Sustainable integrated approach to achieve CECs and PTEs removal from contaminated waters. The aquaculture as case study

This project aims to face the complex challenge of the production of safe and clean water by applying different levels of action, which include the synthesis of green materials for the removal of pollutants, the development of enhanced water treatment technologies, the implementation of effective legal tools against water pollution and the correct management of the present water treatment facilities. Two main goals will be achieved by applying an integrated approach. On one side, the development of new tools useful for eliminating pollutants. On the other side, quality of water will be constantly assessed.
In particular, SusWater will assess the quality of water in a pilot WWTP (in URJC, Spain) and in two aquaculture sites (Italy, Thailand) by monitoring CECs and PTEs in influents, effluents and post-treated waters and by assessing the toxicity through the combination of different bioassays. The monitoring process will involve not only chemical and toxicological analysis performed by high-resolution techniques, but it will be combined with modelling processes aimed to fully assess the fate of pollutants.
Secondly, aquaculture discharge typically contains nutrients rich waste that requires treatment prior to release as, if discharged untreated, it can lead to pollution of surface waters. Among the physical removal strategies, we will use hydrogels, as they can show high adsorption capacity, fast adsorption kinetics, good reusability and low cost. SusWater’s development of photocatalysts and hybrid materials properly designed to absorb visible light will allow achieving abiotic transformation of CECs, PTEs and off-flavors by exploiting the use of natural sunlight.
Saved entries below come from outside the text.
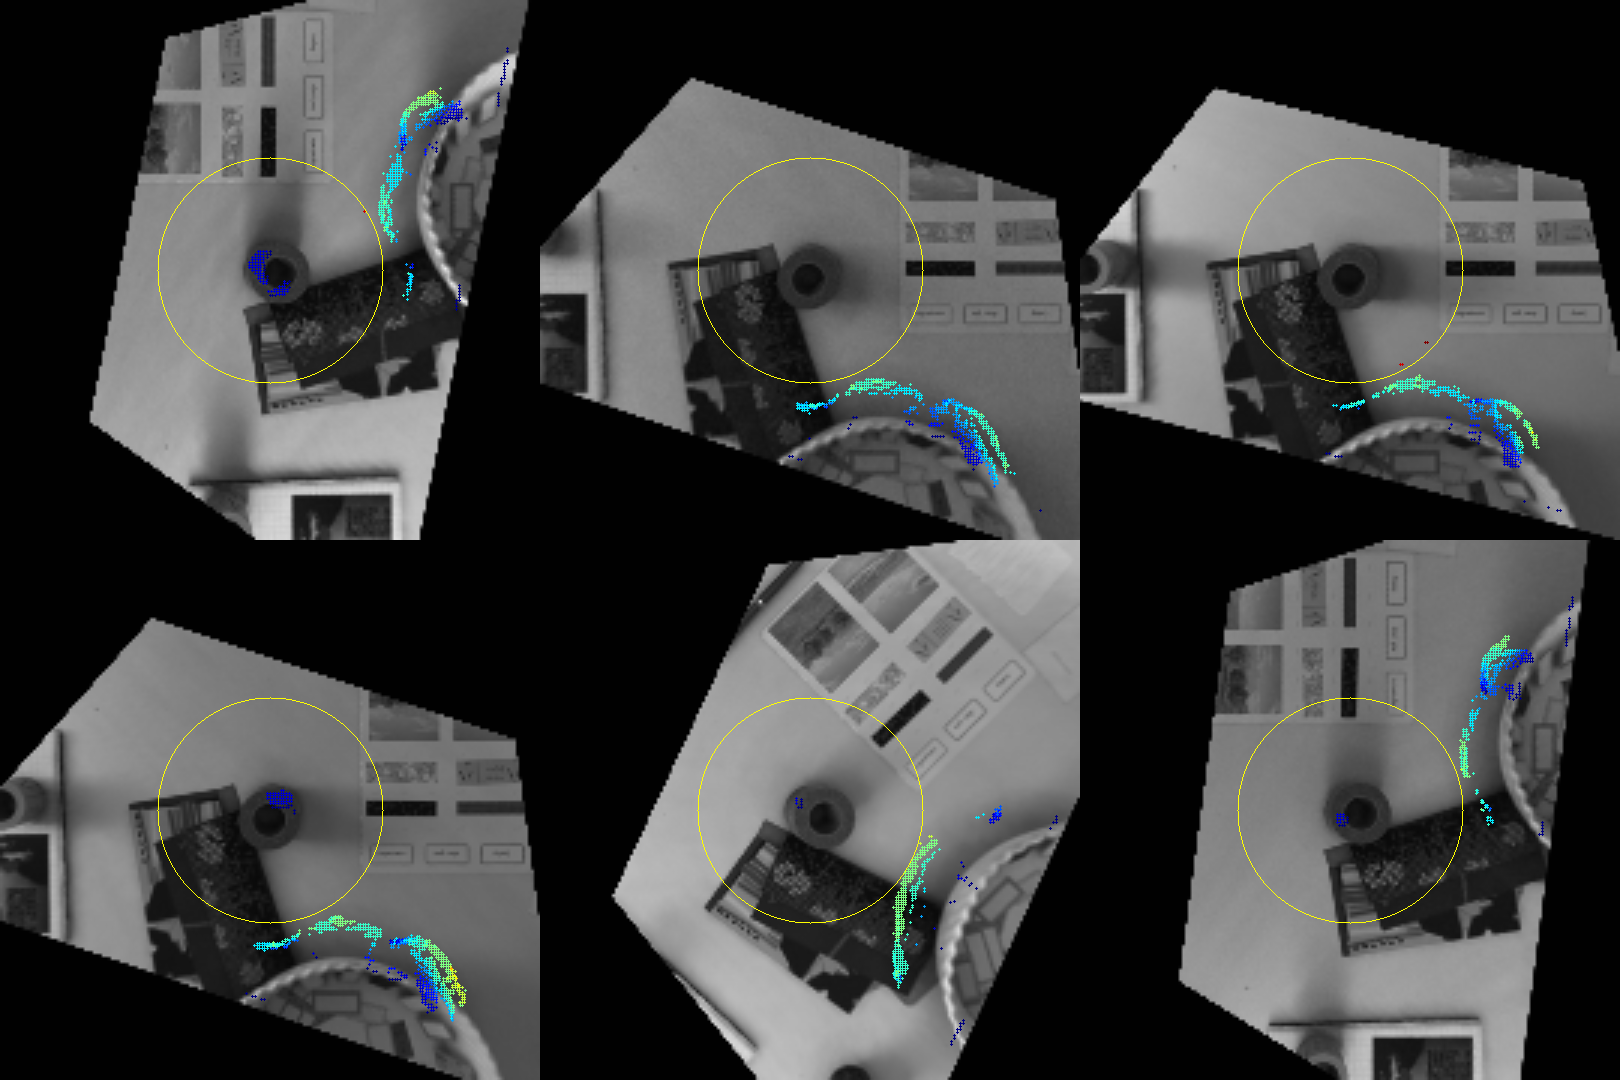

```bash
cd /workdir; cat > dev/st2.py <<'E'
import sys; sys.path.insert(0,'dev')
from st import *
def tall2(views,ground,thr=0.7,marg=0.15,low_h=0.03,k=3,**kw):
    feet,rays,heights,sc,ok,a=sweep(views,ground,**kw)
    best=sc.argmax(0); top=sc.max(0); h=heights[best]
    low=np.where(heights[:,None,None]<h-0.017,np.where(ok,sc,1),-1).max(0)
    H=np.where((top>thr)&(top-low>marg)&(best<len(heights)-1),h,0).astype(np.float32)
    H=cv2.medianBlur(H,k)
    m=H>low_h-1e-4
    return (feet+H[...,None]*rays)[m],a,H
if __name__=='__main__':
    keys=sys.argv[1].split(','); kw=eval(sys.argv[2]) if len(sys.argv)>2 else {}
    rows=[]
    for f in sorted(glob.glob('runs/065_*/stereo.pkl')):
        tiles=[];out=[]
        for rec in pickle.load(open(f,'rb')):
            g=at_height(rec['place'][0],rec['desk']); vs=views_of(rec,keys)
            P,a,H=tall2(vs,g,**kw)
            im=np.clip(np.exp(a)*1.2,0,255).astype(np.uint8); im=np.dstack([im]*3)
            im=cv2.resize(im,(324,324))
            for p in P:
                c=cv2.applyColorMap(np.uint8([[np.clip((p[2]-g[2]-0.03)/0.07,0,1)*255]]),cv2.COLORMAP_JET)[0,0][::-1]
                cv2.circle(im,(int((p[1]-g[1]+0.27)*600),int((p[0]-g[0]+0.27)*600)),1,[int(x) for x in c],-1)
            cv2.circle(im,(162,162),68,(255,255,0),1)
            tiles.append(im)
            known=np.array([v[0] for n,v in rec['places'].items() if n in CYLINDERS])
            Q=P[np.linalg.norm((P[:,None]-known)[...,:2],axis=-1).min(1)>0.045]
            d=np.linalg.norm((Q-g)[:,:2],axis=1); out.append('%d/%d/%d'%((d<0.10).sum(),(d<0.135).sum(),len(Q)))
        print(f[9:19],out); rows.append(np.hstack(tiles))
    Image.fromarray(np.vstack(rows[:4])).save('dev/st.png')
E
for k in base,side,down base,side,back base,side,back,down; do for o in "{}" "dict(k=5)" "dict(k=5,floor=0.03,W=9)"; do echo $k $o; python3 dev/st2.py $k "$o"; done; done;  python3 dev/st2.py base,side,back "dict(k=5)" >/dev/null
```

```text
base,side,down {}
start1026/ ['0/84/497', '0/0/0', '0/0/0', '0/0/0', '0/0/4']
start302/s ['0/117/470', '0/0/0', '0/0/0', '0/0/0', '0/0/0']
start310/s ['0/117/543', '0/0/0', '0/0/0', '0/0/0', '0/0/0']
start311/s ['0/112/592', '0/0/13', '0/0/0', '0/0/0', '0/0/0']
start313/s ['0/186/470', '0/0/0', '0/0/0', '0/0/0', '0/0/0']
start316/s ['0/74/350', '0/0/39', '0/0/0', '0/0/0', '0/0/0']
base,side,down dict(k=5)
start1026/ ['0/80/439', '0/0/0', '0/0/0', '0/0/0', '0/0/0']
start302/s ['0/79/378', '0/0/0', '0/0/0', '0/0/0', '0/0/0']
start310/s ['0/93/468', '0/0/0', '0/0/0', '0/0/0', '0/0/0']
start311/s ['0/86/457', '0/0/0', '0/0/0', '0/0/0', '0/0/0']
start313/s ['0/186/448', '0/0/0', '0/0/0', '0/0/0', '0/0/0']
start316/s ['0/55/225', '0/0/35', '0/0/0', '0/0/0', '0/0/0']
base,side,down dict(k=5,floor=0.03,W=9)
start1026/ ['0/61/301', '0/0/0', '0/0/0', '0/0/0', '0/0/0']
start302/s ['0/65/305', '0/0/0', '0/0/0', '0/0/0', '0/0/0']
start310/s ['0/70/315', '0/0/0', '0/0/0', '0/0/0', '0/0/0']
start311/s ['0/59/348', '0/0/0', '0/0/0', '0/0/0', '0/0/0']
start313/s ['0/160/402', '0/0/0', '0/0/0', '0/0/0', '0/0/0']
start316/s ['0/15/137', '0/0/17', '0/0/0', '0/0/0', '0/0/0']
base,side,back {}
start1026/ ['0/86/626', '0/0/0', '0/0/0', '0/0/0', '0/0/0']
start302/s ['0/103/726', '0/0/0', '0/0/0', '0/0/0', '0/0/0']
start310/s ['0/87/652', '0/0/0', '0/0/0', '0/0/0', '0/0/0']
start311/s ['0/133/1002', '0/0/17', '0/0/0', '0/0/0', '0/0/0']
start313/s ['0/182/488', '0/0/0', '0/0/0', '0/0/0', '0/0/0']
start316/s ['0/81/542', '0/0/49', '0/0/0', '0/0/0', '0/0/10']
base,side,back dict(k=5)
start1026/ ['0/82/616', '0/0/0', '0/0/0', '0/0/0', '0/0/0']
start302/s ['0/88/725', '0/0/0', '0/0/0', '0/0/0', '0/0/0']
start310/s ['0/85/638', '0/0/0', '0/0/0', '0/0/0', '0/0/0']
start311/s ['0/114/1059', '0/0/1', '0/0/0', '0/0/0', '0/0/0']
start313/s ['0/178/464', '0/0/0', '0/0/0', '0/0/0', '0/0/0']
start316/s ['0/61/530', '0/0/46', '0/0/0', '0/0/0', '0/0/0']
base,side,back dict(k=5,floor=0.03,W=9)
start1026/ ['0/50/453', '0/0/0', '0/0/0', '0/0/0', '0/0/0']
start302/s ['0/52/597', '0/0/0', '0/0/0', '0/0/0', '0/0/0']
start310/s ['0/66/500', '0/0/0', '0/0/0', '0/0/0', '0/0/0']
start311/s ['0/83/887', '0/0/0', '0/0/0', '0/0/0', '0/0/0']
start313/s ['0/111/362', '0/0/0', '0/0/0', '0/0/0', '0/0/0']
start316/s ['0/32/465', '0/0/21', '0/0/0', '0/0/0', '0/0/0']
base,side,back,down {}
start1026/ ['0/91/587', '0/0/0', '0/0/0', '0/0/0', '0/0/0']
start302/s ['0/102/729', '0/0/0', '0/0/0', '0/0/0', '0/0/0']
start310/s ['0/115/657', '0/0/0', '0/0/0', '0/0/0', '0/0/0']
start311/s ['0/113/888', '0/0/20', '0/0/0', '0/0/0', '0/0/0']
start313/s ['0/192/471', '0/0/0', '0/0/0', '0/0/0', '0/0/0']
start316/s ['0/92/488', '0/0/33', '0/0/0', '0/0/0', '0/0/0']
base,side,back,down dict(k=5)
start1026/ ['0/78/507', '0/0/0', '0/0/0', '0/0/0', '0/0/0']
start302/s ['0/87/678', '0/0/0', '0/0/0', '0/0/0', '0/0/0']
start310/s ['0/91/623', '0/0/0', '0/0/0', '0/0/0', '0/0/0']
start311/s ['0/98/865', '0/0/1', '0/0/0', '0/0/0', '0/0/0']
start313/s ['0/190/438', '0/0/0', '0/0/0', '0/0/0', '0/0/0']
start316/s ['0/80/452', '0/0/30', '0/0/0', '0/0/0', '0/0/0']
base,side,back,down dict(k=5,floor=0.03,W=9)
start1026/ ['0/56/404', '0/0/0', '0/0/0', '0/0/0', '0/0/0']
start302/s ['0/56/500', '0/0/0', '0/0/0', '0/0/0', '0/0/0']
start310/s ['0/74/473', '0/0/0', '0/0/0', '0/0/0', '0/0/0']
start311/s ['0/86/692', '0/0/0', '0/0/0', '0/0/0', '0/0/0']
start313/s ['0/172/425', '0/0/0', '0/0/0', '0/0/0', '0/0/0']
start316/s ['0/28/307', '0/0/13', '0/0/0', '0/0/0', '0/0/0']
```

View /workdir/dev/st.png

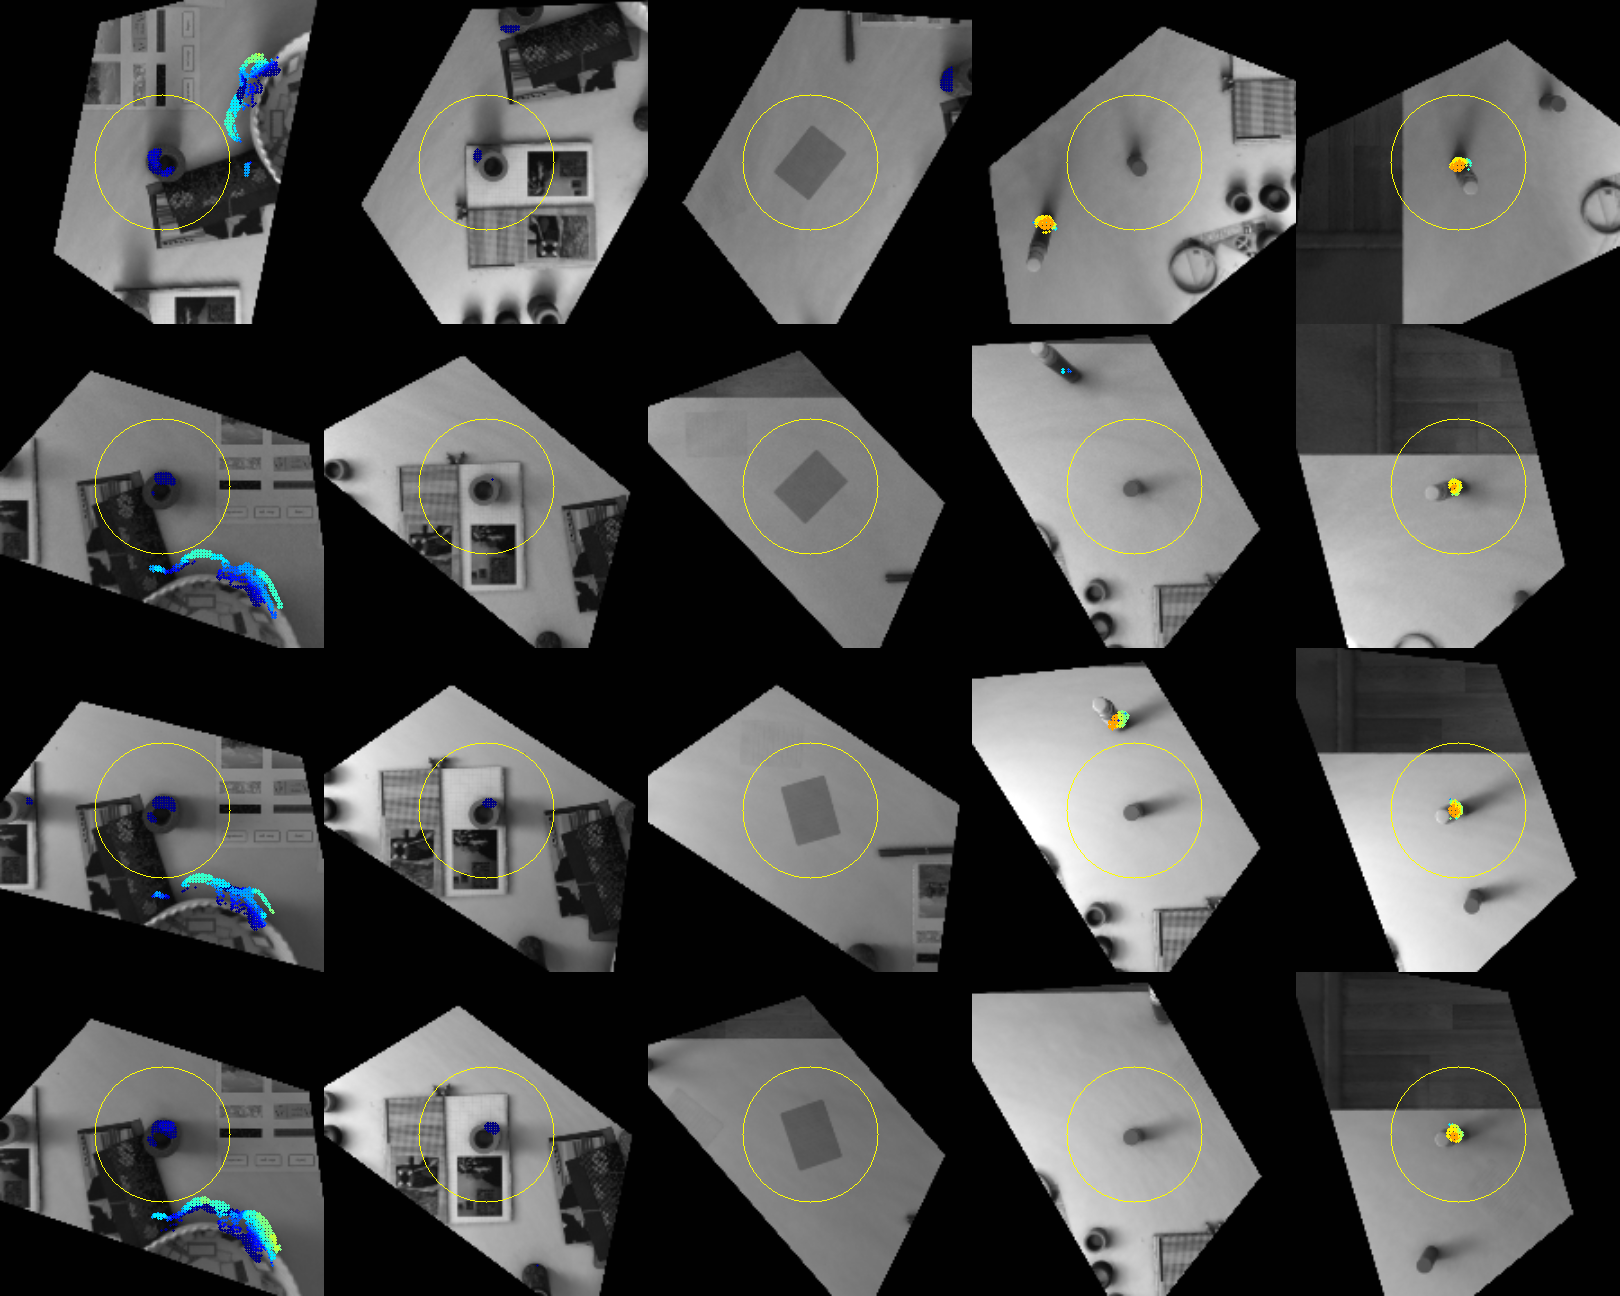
Furthermore, the biological approaches offer a potential alternative to chemical and physical based techniques. In SusWater, fungi will be used to eliminate contaminant of emerging concern (CECs), with particular focus on antibiotics and some lipophilic compounds responsible of unpleasant taste on fish. On the other hand, potentially toxic elements (PTEs) such as dissolved As, Hg, Pb or Cd species will be captured by exploiting the use of iron, adsorbents derived from biomass and inorganic oxides and photocatalysts jointly linked to strengthen their efficiency.
The highest performing materials will then be supported on membranes or columns and will be tested in water for aquaculture or for reuse. In all sites, we will also assess the quality of water by monitoring CECs and PTEs in influent, effluent and post treated waters and by assessing the ecotoxicity and estrogenicity through the combination of different bioassays. The monitoring process will involve not only toxicological assays and chemical analysis using high-resolution techniques; it will also be combined with modelling processes aimed to fully assess the fate of pollutants.